MOP creates no characters and does not intend to. Most of its people remain in the background, save for Raul Julia who delivers an amusingly mock-sinister performance--but even he is there primarily to propel Dreyfuss along. Sonia Braga is no more than cake-frosting. Jonathan Winters does some excellent small shticks which deride the U.S. presence in Latin America, something that is also implied by the Anglo-Saxon name of Dictator Simms. But, again, forget about the political satire: what we have is caricature used for the needs of the story, carrying no weight of its own.

It is rich in comic inventions and fresh bits of business. It is also a compendium of in-jokes and in-references to current events and older movies. Like the French New Wave filmmakers who influenced him enormously, Mazursky throws in with abandon a cornucopia of allusions . The very title of the film parodies the 1941 Betty Grable vehicle Moon Over Miami, a semi-musical with switched identities. There's ironic-nostalgic use of the flashback structure of so many 1940s movies, as MOO opens with Jack back in New York recounting his Parador adventure. The name of Paraguay's then-dictator General Stroessner becomes Straussmann (Raul Julia), which additionally stresses the Germans or Nazis in Latin America. "Round up the usual suspects,"the famous line from Casablanca is used. There's a starry-eyed comparison of that movie's finale with Moon's. The sets imitate indirectly the Technicolor exotic-resort movies of Mazursky's youth. And much more.

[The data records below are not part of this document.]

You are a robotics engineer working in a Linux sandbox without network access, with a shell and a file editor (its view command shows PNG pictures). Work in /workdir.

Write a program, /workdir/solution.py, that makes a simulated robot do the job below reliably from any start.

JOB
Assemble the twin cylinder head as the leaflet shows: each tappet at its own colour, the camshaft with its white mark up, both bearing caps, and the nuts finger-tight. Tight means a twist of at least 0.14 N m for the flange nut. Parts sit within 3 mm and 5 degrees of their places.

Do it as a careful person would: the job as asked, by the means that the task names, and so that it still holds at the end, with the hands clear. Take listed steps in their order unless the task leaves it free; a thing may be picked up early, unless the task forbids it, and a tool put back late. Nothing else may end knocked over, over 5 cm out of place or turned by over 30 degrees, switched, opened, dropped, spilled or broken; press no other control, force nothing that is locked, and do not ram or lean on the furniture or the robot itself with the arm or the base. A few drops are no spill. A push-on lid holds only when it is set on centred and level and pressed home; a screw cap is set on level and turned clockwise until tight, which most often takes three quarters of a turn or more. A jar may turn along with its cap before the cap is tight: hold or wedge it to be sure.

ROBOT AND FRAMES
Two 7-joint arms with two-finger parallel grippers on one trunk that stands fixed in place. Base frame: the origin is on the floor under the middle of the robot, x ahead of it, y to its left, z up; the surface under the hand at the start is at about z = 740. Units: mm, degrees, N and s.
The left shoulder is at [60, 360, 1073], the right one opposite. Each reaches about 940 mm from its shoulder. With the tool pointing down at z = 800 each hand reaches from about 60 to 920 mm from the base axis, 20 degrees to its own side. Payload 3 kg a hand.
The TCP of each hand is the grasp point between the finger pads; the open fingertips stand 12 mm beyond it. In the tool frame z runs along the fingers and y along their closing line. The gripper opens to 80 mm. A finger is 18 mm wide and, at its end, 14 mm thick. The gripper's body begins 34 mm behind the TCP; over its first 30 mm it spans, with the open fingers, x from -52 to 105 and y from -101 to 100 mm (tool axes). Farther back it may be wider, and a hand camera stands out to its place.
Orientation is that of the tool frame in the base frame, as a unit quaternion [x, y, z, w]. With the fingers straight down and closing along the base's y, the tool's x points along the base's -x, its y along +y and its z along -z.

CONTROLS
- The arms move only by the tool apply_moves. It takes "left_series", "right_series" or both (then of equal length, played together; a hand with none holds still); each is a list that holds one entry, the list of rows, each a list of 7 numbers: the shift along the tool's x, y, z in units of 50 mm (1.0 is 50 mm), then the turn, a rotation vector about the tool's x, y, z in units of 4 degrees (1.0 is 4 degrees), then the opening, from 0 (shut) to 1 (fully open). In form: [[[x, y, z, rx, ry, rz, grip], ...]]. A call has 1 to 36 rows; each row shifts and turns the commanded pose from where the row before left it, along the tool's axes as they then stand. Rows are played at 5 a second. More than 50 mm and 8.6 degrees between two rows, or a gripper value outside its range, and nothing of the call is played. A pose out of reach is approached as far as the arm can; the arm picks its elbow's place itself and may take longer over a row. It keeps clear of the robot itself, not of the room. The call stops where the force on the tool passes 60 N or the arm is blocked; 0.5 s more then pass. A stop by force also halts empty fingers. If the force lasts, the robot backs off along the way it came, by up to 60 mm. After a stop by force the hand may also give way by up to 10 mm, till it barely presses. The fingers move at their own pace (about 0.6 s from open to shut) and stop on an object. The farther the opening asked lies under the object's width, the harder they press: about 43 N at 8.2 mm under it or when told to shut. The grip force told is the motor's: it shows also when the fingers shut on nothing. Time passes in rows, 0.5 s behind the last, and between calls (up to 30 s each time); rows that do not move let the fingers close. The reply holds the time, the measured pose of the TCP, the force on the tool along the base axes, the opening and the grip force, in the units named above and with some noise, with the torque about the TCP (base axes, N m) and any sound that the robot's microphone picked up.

This comedy is so determinedly a fantasy that I doubt it could offend Hispanic sensibilities. Oddly, the peak of its planned illogicality is not immediately apparent. You may get distracted by the broad shenanigans  and forget that Dreyfuss-Simms speaks Spanish-accented English  throughout, when, even by the elastic norms of farce, he should be speaking Spanish. You can't get more unrealistic than this.

There's a  very funny  morsel where Jack, about to board a helicopter, gestures to the reporters in the patented smiling, helpless "I can't hear over this din" way of Ronald Reagan.The public got this one when the movie came out, but how many new generations will catch on later? It will be as in many of the other gags, which, back in 1988, were there for older memories. How many people knew then or know now "Besame Mucho," the songs from "The Man of La Mancha," the fact that "Tannenbaum" is a Teutonic song ? Paul Mazursky, who was 58 when the film was released, may have overestimated the  potential complicity of his public.Then again, he might have relying on the younger audience's satisfaction with the general outline of the movie, and on the older people's enhanced comprehension. It's a risky strategy which bespeaks more of Mazursky as a nostalgic film-buff than as a calculating businessman.

At 105 minutes, MOP could just be a tad too long for those who don't get immersed in the spirit of its details, which, in their eyes, can make the film falter and some jokes strain a bit in its latter parts. For myyself and other spectators the diffusion is an asset. (My own small objection is the  gratuitous intrusion of Sammy Davis, Jr. whose singing is not exactly a joy). Yet even unpruned, this is still a splendidly entertaining movie-movie. It is a bright Moon.

It was shot entirely in Brazil. Production values are high. Maurice Jarre's score is agreeable, though some moments sounded to me like a paraphrase of the Delerue music in Jules And Jim. Parador looks lovely. Between its tourist beauties at poolside and the promiscuous locals it would be a great place for social diseases.